Despite the abundance of evidence supporting the positive effects of dietary Ca on bone, national surveys indicate that Ca intakes in females of all age groups in the US are consistently lower than current recommendations. The 1994 USDA Continuing Survey of Food Intakes by Individuals (CSFII) showed that mean Ca intake in males over the age of nine years is 925 and females over the age of nine years is 657 mg/day. Data from the HANES III survey are consistent with the CSFII. Increasing Ca intake was a primary objective in the Healthy People 2000 and remains a primary objective in the newest version of Healthy People 2010 [81].
Our national Ca deficient diet, particularly for women, places a significant financial burden on our health care system. Bendich et al. [82] estimated the cost-effectiveness of daily Ca supplementation for the prevention of primary osteoporotic hip fractures using the HANES III data. The authors estimate that 2.6 billion dollars in direct medical costs would be avoided if individuals over the age of 50 would consume approximately 1200 mg of supplemental Ca. It is important to note that the effect of dietary Ca on bone is weaker than that of estrogen, bisphosphonates or calcitonin, and Ca alone should not be considered a sole therapy for osteoporosis. However, adequate Ca intake is the basis from which any other therapy or treatment should start [83].
On an opposite note, we need to bear in mind that, on average, about 15% to 40% of people (varying with age, race or gender) are taking mineral and/or vitamin supplements [84]. Due to the growing awareness and attention that osteoporosis has received in recent years, Ca supplement intake has increased.
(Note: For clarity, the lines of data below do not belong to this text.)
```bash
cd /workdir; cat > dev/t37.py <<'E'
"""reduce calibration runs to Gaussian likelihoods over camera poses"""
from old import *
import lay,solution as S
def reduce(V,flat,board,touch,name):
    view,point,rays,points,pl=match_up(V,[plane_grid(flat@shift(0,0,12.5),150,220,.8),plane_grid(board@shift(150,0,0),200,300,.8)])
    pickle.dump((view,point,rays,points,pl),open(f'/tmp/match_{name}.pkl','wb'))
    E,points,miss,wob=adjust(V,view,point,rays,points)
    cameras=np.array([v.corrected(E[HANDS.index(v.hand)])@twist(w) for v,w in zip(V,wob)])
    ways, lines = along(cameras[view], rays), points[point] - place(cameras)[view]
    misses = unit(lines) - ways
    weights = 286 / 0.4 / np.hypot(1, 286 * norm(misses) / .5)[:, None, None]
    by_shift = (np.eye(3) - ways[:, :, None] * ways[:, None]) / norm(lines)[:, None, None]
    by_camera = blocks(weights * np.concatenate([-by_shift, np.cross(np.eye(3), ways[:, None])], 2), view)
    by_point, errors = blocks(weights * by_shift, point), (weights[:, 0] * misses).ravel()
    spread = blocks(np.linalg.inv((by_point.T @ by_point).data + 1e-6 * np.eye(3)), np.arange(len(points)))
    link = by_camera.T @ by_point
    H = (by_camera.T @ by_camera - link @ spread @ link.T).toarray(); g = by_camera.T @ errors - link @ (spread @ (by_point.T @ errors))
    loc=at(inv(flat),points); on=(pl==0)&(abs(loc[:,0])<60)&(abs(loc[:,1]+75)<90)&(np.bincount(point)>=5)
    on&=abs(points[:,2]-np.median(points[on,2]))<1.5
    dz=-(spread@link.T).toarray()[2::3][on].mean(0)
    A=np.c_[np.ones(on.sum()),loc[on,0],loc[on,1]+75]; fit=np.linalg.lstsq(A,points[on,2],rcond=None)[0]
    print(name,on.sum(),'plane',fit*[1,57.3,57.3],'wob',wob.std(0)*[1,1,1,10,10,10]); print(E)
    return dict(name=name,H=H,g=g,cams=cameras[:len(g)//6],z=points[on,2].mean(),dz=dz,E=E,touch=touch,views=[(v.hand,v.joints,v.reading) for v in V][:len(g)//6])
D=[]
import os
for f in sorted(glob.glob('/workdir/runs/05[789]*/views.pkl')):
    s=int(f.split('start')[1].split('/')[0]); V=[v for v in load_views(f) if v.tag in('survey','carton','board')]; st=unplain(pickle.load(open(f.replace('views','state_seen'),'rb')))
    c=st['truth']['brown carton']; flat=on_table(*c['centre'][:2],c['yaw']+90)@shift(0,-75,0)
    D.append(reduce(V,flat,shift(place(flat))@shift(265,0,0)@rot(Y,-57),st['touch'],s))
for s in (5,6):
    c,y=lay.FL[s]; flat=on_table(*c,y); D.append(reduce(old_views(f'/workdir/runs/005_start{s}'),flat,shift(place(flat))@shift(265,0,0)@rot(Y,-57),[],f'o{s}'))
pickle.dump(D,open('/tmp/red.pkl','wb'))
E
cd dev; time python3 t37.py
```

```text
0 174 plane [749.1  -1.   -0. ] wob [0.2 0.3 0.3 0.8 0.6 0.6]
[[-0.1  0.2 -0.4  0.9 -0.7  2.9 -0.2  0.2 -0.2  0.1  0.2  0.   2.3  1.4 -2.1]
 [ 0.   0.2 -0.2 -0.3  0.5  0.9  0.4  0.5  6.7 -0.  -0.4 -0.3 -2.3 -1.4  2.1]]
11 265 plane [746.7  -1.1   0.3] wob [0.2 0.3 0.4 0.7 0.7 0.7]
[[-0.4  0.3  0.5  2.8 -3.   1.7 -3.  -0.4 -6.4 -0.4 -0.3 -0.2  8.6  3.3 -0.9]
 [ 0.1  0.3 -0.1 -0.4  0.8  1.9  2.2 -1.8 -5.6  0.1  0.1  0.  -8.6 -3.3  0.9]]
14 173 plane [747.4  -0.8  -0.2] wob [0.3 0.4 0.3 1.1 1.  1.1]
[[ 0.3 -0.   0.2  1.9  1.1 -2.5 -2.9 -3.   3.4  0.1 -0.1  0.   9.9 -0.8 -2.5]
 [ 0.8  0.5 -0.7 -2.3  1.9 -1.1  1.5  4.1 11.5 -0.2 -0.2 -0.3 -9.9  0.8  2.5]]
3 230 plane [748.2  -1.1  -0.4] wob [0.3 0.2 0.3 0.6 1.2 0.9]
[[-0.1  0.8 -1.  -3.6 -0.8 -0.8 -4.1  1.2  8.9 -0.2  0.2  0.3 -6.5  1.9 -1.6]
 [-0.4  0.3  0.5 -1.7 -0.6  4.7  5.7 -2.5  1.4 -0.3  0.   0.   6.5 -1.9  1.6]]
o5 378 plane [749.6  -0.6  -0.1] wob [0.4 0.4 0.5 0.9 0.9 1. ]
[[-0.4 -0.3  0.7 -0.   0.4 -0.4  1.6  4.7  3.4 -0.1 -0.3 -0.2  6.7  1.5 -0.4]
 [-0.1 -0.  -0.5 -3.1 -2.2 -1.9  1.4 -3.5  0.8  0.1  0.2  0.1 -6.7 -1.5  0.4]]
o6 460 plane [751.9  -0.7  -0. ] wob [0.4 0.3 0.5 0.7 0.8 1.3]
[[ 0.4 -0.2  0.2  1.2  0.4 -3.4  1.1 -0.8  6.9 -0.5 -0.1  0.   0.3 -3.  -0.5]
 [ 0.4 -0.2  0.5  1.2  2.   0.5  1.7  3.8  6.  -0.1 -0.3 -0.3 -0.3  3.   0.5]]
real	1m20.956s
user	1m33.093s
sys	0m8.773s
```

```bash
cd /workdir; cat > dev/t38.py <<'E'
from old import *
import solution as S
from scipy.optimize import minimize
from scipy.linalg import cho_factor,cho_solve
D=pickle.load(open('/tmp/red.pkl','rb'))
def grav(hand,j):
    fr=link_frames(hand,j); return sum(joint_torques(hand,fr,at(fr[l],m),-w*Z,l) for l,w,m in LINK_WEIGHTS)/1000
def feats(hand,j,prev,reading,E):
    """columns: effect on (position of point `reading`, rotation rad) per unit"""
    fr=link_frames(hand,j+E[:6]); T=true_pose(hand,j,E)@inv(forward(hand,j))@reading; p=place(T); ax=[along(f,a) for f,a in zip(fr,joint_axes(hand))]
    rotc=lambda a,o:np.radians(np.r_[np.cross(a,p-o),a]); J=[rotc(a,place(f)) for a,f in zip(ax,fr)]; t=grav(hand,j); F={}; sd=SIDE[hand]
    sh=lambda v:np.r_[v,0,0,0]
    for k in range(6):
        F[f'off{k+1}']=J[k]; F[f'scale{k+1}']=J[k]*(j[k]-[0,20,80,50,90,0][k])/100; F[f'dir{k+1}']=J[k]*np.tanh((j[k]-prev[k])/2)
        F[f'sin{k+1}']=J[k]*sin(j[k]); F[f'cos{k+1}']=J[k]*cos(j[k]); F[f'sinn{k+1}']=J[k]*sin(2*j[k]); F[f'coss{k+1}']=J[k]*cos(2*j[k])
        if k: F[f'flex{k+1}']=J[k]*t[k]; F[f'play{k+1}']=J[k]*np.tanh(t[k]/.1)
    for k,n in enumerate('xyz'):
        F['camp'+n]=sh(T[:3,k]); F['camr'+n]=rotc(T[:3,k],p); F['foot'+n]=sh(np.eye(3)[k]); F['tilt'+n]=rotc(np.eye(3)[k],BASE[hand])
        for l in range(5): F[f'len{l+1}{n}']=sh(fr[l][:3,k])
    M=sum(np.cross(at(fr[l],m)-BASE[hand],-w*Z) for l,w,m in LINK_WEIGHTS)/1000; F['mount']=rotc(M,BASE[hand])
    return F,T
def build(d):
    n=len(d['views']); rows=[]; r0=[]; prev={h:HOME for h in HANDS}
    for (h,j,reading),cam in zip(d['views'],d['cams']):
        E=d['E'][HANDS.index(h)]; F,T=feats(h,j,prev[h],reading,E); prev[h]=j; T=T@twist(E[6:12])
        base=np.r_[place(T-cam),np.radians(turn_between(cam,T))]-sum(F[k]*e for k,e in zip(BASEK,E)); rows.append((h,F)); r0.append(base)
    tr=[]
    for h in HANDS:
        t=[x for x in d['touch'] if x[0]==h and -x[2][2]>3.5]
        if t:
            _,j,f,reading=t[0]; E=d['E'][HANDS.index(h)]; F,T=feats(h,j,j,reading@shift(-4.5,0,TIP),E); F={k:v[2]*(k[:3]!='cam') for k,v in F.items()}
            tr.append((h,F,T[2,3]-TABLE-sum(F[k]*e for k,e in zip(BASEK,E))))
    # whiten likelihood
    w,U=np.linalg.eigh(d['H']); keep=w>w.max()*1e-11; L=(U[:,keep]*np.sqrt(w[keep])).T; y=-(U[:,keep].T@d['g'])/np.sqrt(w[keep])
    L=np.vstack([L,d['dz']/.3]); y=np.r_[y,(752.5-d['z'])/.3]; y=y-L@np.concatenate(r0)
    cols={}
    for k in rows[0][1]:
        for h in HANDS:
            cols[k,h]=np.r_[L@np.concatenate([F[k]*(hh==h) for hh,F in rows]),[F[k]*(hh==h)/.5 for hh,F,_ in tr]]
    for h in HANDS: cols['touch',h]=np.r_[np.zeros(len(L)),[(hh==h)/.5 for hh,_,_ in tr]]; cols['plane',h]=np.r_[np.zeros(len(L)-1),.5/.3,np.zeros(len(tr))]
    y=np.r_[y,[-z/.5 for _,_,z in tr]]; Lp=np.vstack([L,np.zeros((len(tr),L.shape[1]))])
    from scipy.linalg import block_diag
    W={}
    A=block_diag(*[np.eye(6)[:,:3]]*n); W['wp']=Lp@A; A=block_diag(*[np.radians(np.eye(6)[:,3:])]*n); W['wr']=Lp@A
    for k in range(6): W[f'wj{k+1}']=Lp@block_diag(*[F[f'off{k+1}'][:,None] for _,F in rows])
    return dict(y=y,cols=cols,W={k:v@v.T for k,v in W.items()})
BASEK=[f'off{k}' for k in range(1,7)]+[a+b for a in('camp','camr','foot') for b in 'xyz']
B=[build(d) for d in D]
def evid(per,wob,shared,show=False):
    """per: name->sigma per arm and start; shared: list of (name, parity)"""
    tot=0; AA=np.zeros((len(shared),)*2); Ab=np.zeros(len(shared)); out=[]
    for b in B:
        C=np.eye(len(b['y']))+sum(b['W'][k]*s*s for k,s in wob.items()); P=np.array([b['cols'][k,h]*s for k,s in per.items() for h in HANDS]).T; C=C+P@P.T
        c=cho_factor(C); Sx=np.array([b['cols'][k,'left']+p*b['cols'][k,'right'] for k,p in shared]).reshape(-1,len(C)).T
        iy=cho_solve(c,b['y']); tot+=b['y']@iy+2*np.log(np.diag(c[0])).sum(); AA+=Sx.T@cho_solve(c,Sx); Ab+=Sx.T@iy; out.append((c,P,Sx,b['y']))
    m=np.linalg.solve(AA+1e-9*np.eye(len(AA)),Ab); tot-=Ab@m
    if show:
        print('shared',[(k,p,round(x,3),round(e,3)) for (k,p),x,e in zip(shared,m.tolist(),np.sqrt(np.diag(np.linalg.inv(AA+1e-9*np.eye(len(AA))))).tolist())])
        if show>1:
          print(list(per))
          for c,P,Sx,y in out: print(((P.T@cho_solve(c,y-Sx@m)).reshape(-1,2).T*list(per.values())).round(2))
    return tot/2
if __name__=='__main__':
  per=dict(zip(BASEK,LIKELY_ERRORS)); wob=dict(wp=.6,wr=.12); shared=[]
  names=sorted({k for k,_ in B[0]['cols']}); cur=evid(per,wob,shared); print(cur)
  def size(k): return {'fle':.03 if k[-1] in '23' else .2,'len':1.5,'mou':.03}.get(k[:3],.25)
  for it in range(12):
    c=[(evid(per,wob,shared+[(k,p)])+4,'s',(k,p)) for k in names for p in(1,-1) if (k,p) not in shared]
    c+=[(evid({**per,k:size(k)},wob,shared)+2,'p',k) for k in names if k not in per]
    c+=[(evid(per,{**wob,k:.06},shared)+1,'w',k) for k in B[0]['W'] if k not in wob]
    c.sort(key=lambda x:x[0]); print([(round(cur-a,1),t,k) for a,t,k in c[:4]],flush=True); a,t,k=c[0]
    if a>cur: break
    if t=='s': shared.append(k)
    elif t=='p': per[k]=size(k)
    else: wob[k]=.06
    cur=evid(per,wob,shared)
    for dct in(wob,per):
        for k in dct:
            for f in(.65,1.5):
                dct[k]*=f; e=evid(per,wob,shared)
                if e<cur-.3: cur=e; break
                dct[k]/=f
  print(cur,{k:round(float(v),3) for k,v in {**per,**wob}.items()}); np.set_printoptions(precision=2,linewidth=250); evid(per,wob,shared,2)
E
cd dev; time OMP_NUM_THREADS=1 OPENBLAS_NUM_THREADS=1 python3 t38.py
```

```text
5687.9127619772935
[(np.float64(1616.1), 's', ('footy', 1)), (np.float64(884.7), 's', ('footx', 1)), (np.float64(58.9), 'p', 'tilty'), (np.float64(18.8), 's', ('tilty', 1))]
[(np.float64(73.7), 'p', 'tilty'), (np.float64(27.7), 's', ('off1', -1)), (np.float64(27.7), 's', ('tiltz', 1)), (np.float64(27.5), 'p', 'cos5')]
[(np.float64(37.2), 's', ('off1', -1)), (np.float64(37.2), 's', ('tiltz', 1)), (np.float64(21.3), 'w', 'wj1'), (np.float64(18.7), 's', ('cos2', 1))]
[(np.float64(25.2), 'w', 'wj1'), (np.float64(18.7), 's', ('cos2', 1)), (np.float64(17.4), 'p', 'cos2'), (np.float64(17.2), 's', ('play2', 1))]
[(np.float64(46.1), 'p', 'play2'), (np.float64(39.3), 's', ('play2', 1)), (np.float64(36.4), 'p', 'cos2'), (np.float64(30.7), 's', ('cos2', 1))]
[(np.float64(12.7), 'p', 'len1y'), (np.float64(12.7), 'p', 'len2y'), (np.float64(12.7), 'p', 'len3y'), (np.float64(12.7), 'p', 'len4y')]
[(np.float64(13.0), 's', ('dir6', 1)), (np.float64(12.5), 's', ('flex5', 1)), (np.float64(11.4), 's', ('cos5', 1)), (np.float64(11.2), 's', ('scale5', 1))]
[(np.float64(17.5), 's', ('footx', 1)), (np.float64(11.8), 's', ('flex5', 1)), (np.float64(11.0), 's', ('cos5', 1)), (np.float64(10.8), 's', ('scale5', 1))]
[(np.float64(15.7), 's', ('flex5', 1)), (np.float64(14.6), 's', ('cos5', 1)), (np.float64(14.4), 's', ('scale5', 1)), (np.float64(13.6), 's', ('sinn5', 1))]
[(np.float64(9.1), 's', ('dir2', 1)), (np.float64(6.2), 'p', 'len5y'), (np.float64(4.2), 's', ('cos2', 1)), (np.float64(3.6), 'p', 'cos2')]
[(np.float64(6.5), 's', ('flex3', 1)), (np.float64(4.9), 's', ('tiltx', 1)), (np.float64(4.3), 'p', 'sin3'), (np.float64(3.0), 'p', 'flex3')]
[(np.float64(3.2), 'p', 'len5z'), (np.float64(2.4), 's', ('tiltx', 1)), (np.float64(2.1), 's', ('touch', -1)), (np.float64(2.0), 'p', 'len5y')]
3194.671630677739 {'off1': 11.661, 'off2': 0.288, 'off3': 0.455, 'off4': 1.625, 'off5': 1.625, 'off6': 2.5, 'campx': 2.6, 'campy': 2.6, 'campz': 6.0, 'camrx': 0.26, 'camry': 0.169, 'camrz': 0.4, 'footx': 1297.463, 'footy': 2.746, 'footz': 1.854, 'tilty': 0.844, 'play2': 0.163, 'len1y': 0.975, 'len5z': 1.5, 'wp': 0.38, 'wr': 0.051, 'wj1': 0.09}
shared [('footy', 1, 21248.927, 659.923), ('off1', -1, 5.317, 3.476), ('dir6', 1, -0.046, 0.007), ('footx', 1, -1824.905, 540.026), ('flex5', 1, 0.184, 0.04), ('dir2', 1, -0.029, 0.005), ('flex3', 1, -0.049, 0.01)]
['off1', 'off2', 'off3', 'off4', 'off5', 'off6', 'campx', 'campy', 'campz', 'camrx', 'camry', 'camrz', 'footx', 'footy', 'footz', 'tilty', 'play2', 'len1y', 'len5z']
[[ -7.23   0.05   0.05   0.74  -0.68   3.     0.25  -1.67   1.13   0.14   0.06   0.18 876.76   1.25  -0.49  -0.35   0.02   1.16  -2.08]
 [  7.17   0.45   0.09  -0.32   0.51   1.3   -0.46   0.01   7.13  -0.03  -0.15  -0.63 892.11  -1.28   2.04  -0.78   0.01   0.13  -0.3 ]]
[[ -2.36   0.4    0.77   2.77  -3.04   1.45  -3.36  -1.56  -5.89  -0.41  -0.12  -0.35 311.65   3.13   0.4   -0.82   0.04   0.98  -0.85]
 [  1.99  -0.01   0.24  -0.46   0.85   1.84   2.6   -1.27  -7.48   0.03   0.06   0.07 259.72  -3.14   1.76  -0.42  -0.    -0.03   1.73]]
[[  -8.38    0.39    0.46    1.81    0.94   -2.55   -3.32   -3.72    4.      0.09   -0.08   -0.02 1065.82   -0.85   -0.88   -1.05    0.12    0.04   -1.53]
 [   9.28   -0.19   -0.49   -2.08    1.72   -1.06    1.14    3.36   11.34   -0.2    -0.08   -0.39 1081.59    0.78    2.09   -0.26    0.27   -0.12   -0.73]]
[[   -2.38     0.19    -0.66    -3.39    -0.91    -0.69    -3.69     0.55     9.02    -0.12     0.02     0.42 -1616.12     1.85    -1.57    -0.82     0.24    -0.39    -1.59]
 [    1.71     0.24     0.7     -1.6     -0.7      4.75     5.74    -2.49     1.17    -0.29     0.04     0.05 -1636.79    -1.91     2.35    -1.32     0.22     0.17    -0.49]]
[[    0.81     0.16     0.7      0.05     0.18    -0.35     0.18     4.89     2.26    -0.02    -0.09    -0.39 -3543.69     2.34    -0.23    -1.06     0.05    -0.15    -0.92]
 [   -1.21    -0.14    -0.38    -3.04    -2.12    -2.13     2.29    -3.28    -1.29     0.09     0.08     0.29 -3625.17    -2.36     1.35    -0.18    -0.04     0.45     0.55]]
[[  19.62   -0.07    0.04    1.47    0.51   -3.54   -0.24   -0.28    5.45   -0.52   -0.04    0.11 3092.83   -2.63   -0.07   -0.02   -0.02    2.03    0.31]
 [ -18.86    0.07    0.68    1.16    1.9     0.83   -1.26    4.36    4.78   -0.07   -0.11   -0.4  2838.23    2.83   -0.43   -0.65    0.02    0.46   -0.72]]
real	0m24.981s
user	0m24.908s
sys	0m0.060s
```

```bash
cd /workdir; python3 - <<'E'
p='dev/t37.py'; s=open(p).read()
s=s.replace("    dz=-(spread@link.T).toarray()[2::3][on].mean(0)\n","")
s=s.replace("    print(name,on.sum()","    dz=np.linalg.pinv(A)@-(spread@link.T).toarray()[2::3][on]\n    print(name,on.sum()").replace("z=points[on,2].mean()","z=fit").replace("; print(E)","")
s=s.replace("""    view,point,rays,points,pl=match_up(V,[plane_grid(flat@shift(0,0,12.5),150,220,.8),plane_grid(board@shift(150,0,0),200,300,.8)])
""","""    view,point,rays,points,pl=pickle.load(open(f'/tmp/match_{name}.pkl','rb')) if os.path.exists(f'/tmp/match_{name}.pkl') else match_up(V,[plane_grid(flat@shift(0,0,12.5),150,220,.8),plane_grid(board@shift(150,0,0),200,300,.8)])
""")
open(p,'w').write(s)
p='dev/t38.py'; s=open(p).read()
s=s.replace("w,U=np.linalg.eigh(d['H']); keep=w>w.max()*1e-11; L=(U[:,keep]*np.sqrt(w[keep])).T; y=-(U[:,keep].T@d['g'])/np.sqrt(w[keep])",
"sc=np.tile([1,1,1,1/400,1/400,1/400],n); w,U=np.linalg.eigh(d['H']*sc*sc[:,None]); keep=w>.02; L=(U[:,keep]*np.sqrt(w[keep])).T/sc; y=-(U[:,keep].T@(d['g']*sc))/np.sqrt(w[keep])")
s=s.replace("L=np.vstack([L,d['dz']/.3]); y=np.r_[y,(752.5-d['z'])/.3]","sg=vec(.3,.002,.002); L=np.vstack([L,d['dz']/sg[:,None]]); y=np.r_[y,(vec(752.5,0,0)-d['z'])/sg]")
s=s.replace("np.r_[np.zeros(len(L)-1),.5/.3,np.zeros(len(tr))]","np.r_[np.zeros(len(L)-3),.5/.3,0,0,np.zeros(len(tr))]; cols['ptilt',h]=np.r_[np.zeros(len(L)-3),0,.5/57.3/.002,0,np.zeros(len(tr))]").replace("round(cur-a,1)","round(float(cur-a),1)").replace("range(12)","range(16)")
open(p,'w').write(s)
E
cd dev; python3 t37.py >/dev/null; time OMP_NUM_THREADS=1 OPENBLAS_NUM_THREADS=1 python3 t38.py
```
In addition, many foods are now being fortified with Ca (among them, orange juice, breakfast cereals and margarine). Whether it is Ca or any other mineral and/or vitamin, supplements should be taken with caution. While Ca supplementation is justified for most women, there is a possibility that it may cause some adverse effects and imbalance with other cations if taken in excess. In general, the upper tolerable limit of 2,500 mg/day (including diet and supplements) should not be exceeded for a prolonged period of time [8]. Persons at risk for developing milk-alkali syndrome (antacids as Ca supplements are very popular), thiazide users and those with renal failure should be most cautious. The possible interactions of Ca with other minerals are discussed separately in the sections below.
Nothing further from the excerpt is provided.